Прежде он любил эти церемонии, как любил все пышное в жизни. В последние годы они немного его утомляли; мундир но нем сидел уже далеко не так, как когда-то гусарский, да и церемонии изменились. Сами по себе они, впрочем, оставались прежними, но теперь, уже лет двадцать, в них принимали участие люди, вышедшие из низов. В большинстве это были очень достойные люди, и он нисколько их не презирал: напротив, многих, как людей, уважал Гораздо больше, чем «своих», - поскольку вообще по-настоящему уважал кого бы то ни было. Однако большой человек никогда не забывал, что принадлежит к одной из знатнейших семей страны. Они были они, а он - он. В общении со «своими» он испытывал сходное чувство, но исходившее из сравнительной оценки заслуг и дарований. Честолюбие, после любви к стране, было в нормальное время самым сильным из его чувств. Теперь самым сильным была ненависть.

Много вышедших из низов людей было и в этот день на придворной церемонии. Они носили мундиры и шпаги ничем не хуже других (некоторые были гораздо представительнее, чем многие «свои»), - носили их с заметным наслаждением. Это его забавляло, но церемонии вредило. И еще раз с новой силой он почувствовал, что, как бы дальше ни шла война, их время, время «своих» кончено: страна будет, великая страна, да не та.

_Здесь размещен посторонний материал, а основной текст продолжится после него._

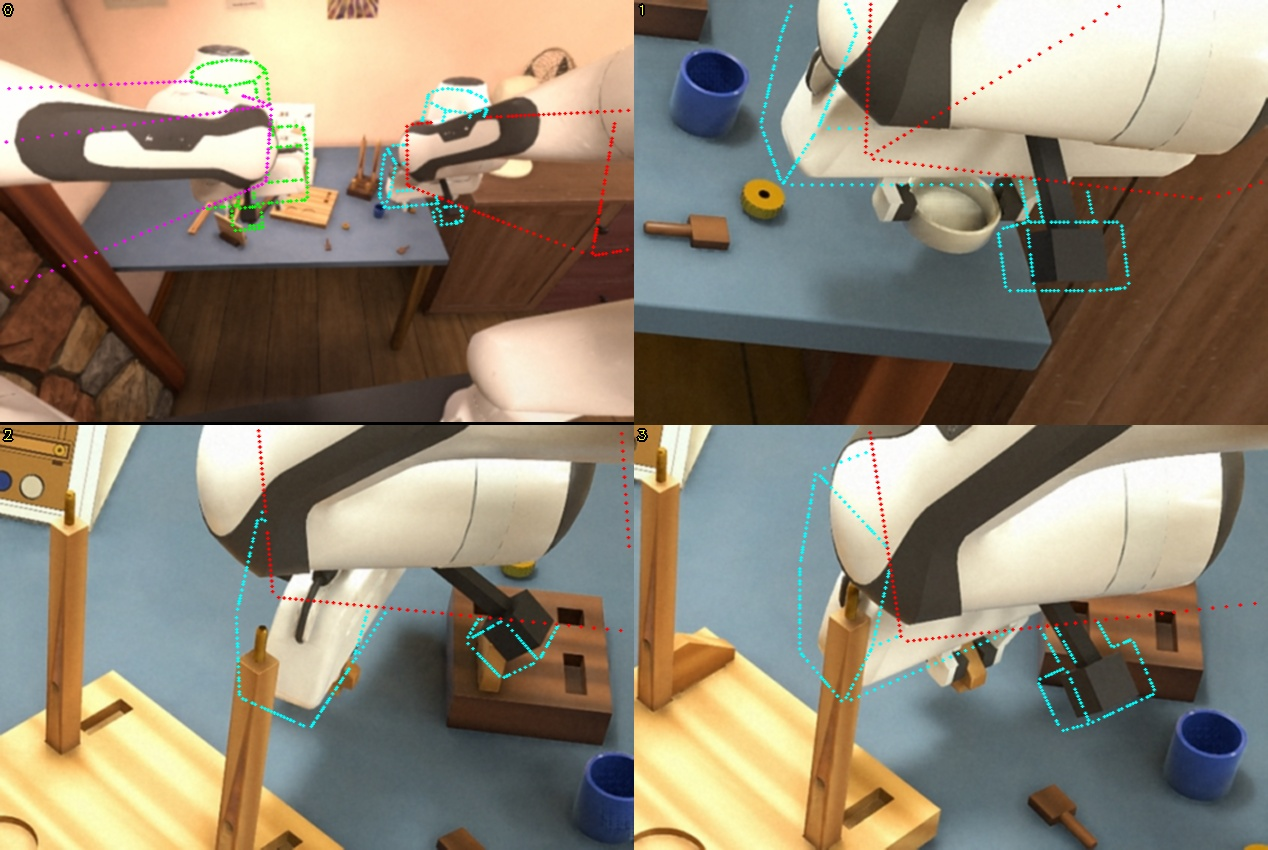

Вернувшись к себе, он получил эту страшную, только что расшифрованную телеграмму. Большой человек сидел, опустив голову на руки, минут пять думая о последствиях нового события и о том, как по возможности смягчить от него впечатление. «Надо же было, чтобы оно пришло перед самой речью!..» Речь уже была им написана. Он провел за ее составлением, отделкой и чистой почти всю предыдущую ночь. Эта речь была превосходна: в ней было, помимо всего прочего, несколько фраз, каждую из которых должна была подхватить печать; иные могли перейти и в историю. Фразы эти доставляли ему и чисто литературное наслаждение. Теперь кое-что надо было изменить, кое-что добавить, и писать уже не было больше времени.